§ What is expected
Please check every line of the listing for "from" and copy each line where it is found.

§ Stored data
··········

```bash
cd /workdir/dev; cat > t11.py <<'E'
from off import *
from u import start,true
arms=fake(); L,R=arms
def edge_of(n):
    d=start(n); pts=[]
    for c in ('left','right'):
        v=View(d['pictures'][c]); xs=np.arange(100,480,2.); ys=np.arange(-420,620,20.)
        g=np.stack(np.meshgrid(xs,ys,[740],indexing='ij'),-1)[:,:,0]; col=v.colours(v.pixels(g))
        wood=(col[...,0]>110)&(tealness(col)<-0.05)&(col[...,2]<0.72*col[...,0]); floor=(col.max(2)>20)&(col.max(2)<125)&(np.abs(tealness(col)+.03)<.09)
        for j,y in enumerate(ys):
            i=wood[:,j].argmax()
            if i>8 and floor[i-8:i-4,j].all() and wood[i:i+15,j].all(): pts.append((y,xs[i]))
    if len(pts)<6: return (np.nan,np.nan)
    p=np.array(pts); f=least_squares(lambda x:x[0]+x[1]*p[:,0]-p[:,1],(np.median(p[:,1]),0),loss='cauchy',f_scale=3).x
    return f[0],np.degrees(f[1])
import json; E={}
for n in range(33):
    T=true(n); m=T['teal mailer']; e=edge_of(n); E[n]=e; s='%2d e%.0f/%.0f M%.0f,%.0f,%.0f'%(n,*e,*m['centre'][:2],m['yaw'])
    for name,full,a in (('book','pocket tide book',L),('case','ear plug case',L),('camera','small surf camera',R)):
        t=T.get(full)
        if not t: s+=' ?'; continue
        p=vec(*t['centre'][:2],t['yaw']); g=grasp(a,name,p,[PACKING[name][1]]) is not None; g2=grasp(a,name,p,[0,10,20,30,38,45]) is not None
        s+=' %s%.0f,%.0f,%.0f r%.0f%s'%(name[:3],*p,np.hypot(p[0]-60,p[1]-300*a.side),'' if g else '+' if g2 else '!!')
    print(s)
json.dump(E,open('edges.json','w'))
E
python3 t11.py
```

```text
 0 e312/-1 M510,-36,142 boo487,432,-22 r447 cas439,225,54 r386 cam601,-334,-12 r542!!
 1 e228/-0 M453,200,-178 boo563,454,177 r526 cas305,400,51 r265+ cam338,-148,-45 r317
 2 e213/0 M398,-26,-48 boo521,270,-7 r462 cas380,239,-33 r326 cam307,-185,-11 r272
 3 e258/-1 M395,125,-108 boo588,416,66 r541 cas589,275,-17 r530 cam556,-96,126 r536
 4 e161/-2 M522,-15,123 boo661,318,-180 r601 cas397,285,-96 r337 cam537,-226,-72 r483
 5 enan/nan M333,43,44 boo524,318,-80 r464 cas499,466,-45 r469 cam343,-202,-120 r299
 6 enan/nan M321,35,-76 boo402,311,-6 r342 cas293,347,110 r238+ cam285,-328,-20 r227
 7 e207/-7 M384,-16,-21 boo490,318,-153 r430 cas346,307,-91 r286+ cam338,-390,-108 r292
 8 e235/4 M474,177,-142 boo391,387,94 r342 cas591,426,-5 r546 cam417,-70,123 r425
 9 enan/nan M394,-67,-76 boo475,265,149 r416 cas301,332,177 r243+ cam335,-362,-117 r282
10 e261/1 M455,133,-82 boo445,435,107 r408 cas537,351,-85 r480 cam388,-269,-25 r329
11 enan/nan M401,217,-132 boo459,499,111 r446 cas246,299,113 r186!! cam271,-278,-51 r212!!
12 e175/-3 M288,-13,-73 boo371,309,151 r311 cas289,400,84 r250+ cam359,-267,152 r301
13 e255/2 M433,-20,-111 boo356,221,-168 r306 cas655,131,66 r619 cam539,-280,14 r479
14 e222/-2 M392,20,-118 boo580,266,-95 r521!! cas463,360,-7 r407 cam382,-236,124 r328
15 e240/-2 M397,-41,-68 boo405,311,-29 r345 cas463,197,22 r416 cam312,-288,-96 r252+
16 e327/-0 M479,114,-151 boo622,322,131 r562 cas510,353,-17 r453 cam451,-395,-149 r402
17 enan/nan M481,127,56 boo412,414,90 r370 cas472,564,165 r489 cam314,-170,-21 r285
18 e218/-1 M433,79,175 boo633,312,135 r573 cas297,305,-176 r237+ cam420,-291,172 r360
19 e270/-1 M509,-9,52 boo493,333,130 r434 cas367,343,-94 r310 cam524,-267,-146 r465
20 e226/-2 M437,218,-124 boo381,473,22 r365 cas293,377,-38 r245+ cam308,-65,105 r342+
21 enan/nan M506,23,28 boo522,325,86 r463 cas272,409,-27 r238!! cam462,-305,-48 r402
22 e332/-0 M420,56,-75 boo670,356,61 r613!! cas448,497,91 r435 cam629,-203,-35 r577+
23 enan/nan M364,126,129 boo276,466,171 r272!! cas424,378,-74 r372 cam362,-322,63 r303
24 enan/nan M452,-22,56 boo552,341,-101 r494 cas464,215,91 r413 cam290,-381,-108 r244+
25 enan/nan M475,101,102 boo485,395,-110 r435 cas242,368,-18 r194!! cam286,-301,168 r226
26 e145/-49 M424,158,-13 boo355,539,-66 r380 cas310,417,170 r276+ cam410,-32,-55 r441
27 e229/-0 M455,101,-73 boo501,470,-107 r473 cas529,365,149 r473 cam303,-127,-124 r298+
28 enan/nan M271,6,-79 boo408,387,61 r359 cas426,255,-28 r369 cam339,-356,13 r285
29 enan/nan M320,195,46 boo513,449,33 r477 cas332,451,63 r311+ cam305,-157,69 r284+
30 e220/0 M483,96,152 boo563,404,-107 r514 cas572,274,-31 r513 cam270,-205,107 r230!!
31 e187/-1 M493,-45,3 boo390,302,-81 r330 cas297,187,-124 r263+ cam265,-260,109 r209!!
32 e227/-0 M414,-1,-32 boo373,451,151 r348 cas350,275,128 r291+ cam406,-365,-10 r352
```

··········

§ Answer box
from off import *
from u import start,true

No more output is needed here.